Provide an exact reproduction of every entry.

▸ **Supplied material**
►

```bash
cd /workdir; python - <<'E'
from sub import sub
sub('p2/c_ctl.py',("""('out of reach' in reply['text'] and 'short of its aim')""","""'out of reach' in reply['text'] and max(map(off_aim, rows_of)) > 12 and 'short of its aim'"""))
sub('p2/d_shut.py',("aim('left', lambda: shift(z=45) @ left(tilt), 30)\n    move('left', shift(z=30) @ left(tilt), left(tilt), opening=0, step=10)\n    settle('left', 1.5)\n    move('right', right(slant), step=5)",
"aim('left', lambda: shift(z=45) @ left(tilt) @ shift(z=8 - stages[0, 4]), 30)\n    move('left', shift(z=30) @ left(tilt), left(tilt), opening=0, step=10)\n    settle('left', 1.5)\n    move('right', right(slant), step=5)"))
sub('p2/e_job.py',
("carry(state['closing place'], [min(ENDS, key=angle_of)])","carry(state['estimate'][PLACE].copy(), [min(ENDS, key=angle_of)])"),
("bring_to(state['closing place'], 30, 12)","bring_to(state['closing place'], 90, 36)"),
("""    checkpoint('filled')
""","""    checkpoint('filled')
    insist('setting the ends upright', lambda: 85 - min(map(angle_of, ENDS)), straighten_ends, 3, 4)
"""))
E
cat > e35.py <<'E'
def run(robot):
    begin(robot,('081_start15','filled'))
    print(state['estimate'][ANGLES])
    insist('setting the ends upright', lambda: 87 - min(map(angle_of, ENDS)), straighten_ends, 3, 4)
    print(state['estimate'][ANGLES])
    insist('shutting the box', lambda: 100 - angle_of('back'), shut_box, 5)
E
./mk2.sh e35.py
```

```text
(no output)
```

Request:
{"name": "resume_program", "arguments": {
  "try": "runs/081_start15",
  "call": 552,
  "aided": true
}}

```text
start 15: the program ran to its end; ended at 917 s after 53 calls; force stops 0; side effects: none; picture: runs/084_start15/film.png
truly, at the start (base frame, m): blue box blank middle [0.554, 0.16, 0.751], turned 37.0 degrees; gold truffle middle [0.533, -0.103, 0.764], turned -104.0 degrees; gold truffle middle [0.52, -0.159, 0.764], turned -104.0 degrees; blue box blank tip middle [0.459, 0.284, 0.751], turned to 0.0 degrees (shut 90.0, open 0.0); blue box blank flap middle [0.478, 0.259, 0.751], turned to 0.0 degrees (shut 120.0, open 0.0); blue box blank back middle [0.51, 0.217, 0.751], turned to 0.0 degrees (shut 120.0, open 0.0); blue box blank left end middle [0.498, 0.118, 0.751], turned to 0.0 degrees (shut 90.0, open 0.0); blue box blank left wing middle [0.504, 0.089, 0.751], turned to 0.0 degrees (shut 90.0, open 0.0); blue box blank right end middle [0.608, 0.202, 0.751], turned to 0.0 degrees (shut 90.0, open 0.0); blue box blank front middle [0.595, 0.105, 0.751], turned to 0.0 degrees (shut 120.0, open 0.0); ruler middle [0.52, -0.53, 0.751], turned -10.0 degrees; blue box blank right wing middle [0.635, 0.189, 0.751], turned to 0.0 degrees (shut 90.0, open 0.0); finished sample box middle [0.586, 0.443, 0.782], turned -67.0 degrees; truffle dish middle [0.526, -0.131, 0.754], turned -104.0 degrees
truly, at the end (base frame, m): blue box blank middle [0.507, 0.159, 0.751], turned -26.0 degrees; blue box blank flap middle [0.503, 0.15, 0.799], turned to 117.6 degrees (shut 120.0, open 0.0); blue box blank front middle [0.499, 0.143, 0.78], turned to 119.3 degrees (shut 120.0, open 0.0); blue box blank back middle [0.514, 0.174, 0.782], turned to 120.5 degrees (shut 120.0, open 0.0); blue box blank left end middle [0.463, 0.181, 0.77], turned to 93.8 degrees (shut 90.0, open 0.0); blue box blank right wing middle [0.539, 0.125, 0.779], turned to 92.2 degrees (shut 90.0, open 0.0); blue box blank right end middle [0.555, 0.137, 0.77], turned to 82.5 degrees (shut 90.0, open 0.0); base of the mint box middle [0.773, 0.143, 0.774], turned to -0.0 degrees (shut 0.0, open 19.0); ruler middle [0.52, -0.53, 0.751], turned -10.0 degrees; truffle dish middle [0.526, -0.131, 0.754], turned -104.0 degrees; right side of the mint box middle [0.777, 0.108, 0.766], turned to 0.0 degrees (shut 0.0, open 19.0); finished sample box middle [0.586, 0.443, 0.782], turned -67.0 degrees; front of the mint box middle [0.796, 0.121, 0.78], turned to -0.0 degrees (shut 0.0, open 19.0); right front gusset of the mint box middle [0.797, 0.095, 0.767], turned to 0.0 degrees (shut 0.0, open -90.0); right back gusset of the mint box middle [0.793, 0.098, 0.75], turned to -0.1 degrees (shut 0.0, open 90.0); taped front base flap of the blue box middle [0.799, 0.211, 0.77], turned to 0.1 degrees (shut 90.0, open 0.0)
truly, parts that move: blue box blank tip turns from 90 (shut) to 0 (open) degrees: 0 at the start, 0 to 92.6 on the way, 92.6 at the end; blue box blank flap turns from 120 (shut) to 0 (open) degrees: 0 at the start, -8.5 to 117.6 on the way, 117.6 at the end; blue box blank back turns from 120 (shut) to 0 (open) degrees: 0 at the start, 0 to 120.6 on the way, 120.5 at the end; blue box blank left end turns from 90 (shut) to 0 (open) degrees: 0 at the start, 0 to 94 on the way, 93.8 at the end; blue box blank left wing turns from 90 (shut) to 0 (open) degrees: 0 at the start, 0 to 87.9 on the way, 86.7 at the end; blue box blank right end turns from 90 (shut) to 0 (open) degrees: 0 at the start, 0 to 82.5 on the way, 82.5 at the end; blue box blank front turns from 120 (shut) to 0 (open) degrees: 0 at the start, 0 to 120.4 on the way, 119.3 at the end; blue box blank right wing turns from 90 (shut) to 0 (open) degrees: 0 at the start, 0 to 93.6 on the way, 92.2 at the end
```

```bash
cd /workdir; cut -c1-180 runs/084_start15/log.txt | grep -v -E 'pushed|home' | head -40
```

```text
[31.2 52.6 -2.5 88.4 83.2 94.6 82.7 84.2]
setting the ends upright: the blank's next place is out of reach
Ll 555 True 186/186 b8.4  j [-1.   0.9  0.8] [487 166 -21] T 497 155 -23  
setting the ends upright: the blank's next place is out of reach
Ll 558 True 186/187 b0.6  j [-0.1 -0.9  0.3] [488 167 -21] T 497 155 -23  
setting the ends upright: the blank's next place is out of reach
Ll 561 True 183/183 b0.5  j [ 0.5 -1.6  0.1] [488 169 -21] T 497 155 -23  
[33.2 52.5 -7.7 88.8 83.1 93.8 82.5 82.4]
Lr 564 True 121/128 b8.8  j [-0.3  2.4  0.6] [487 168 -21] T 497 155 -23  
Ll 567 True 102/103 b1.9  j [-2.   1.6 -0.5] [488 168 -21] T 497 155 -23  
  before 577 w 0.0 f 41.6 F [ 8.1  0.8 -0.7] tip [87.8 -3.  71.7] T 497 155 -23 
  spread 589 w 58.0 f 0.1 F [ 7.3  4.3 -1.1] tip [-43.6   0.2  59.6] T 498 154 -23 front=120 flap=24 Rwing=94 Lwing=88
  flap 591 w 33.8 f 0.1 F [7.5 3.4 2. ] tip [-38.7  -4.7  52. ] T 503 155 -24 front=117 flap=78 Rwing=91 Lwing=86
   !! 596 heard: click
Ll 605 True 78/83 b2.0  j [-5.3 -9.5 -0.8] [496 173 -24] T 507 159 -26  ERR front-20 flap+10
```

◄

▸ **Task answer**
```bash
cd /workdir; python - <<'E'
from sub import sub
sub('p2/c_ctl.py',("""('out of reach' in reply['text'] and 'short of its aim')""","""'out of reach' in reply['text'] and max(map(off_aim, rows_of)) > 12 and 'short of its aim'"""))
sub('p2/d_shut.py',("aim('left', lambda: shift(z=45) @ left(tilt), 30)\n    move('left', shift(z=30) @ left(tilt), left(tilt), opening=0, step=10)\n    settle('left', 1.5)\n    move('right', right(slant), step=5)",
"aim('left', lambda: shift(z=45) @ left(tilt) @ shift(z=8 - stages[0, 4]), 30)\n    move('left', shift(z=30) @ left(tilt), left(tilt), opening=0, step=10)\n    settle('left', 1.5)\n    move('right', right(slant), step=5)"))
sub('p2/e_job.py',
("carry(state['closing place'], [min(ENDS, key=angle_of)])","carry(state['estimate'][PLACE].copy(), [min(ENDS, key=angle_of)])"),
("bring_to(state['closing place'], 30, 12)","bring_to(state['closing place'], 90, 36)"),
("""    checkpoint('filled')
""","""    checkpoint('filled')
    insist('setting the ends upright', lambda: 85 - min(map(angle_of, ENDS)), straighten_ends, 3, 4)
"""))
E
cat > e35.py <<'E'
def run(robot):
    begin(robot,('081_start15','filled'))
    print(state['estimate'][ANGLES])
    insist('setting the ends upright', lambda: 87 - min(map(angle_of, ENDS)), straighten_ends, 3, 4)
    print(state['estimate'][ANGLES])
    insist('shutting the box', lambda: 100 - angle_of('back'), shut_box, 5)
E
./mk2.sh e35.py
```

```text
(no output)
```

Request:
{"name": "resume_program", "arguments": {
  "try": "runs/081_start15",
  "call": 552,
  "aided": true
}}

```text
start 15: the program ran to its end; ended at 917 s after 53 calls; force stops 0; side effects: none; picture: runs/084_start15/film.png
truly, at the start (base frame, m): blue box blank middle [0.554, 0.16, 0.751], turned 37.0 degrees; gold truffle middle [0.533, -0.103, 0.764], turned -104.0 degrees; gold truffle middle [0.52, -0.159, 0.764], turned -104.0 degrees; blue box blank tip middle [0.459, 0.284, 0.751], turned to 0.0 degrees (shut 90.0, open 0.0); blue box blank flap middle [0.478, 0.259, 0.751], turned to 0.0 degrees (shut 120.0, open 0.0); blue box blank back middle [0.51, 0.217, 0.751], turned to 0.0 degrees (shut 120.0, open 0.0); blue box blank left end middle [0.498, 0.118, 0.751], turned to 0.0 degrees (shut 90.0, open 0.0); blue box blank left wing middle [0.504, 0.089, 0.751], turned to 0.0 degrees (shut 90.0, open 0.0); blue box blank right end middle [0.608, 0.202, 0.751], turned to 0.0 degrees (shut 90.0, open 0.0); blue box blank front middle [0.595, 0.105, 0.751], turned to 0.0 degrees (shut 120.0, open 0.0); ruler middle [0.52, -0.53, 0.751], turned -10.0 degrees; blue box blank right wing middle [0.635, 0.189, 0.751], turned to 0.0 degrees (shut 90.0, open 0.0); finished sample box middle [0.586, 0.443, 0.782], turned -67.0 degrees; truffle dish middle [0.526, -0.131, 0.754], turned -104.0 degrees
truly, at the end (base frame, m): blue box blank middle [0.507, 0.159, 0.751], turned -26.0 degrees; blue box blank flap middle [0.503, 0.15, 0.799], turned to 117.6 degrees (shut 120.0, open 0.0); blue box blank front middle [0.499, 0.143, 0.78], turned to 119.3 degrees (shut 120.0, open 0.0); blue box blank back middle [0.514, 0.174, 0.782], turned to 120.5 degrees (shut 120.0, open 0.0); blue box blank left end middle [0.463, 0.181, 0.77], turned to 93.8 degrees (shut 90.0, open 0.0); blue box blank right wing middle [0.539, 0.125, 0.779], turned to 92.2 degrees (shut 90.0, open 0.0); blue box blank right end middle [0.555, 0.137, 0.77], turned to 82.5 degrees (shut 90.0, open 0.0); base of the mint box middle [0.773, 0.143, 0.774], turned to -0.0 degrees (shut 0.0, open 19.0); ruler middle [0.52, -0.53, 0.751], turned -10.0 degrees; truffle dish middle [0.526, -0.131, 0.754], turned -104.0 degrees; right side of the mint box middle [0.777, 0.108, 0.766], turned to 0.0 degrees (shut 0.0, open 19.0); finished sample box middle [0.586, 0.443, 0.782], turned -67.0 degrees; front of the mint box middle [0.796, 0.121, 0.78], turned to -0.0 degrees (shut 0.0, open 19.0); right front gusset of the mint box middle [0.797, 0.095, 0.767], turned to 0.0 degrees (shut 0.0, open -90.0); right back gusset of the mint box middle [0.793, 0.098, 0.75], turned to -0.1 degrees (shut 0.0, open 90.0); taped front base flap of the blue box middle [0.799, 0.211, 0.77], turned to 0.1 degrees (shut 90.0, open 0.0)
truly, parts that move: blue box blank tip turns from 90 (shut) to 0 (open) degrees: 0 at the start, 0 to 92.6 on the way, 92.6 at the end; blue box blank flap turns from 120 (shut) to 0 (open) degrees: 0 at the start, -8.5 to 117.6 on the way, 117.6 at the end; blue box blank back turns from 120 (shut) to 0 (open) degrees: 0 at the start, 0 to 120.6 on the way, 120.5 at the end; blue box blank left end turns from 90 (shut) to 0 (open) degrees: 0 at the start, 0 to 94 on the way, 93.8 at the end; blue box blank left wing turns from 90 (shut) to 0 (open) degrees: 0 at the start, 0 to 87.9 on the way, 86.7 at the end; blue box blank right end turns from 90 (shut) to 0 (open) degrees: 0 at the start, 0 to 82.5 on the way, 82.5 at the end; blue box blank front turns from 120 (shut) to 0 (open) degrees: 0 at the start, 0 to 120.4 on the way, 119.3 at the end; blue box blank right wing turns from 90 (shut) to 0 (open) degrees: 0 at the start, 0 to 93.6 on the way, 92.2 at the end
```

```bash
cd /workdir; cut -c1-180 runs/084_start15/log.txt | grep -v -E 'pushed|home' | head -40
```

```text
[31.2 52.6 -2.5 88.4 83.2 94.6 82.7 84.2]
setting the ends upright: the blank's next place is out of reach
Ll 555 True 186/186 b8.4  j [-1.   0.9  0.8] [487 166 -21] T 497 155 -23  
setting the ends upright: the blank's next place is out of reach
Ll 558 True 186/187 b0.6  j [-0.1 -0.9  0.3] [488 167 -21] T 497 155 -23  
setting the ends upright: the blank's next place is out of reach
Ll 561 True 183/183 b0.5  j [ 0.5 -1.6  0.1] [488 169 -21] T 497 155 -23  
[33.2 52.5 -7.7 88.8 83.1 93.8 82.5 82.4]
Lr 564 True 121/128 b8.8  j [-0.3  2.4  0.6] [487 168 -21] T 497 155 -23  
Ll 567 True 102/103 b1.9  j [-2.   1.6 -0.5] [488 168 -21] T 497 155 -23  
  before 577 w 0.0 f 41.6 F [ 8.1  0.8 -0.7] tip [87.8 -3.  71.7] T 497 155 -23 
  spread 589 w 58.0 f 0.1 F [ 7.3  4.3 -1.1] tip [-43.6   0.2  59.6] T 498 154 -23 front=120 flap=24 Rwing=94 Lwing=88
  flap 591 w 33.8 f 0.1 F [7.5 3.4 2. ] tip [-38.7  -4.7  52. ] T 503 155 -24 front=117 flap=78 Rwing=91 Lwing=86
   !! 596 heard: click
Ll 605 True 78/83 b2.0  j [-5.3 -9.5 -0.8] [496 173 -24] T 507 159 -26  ERR front-20 flap+10
```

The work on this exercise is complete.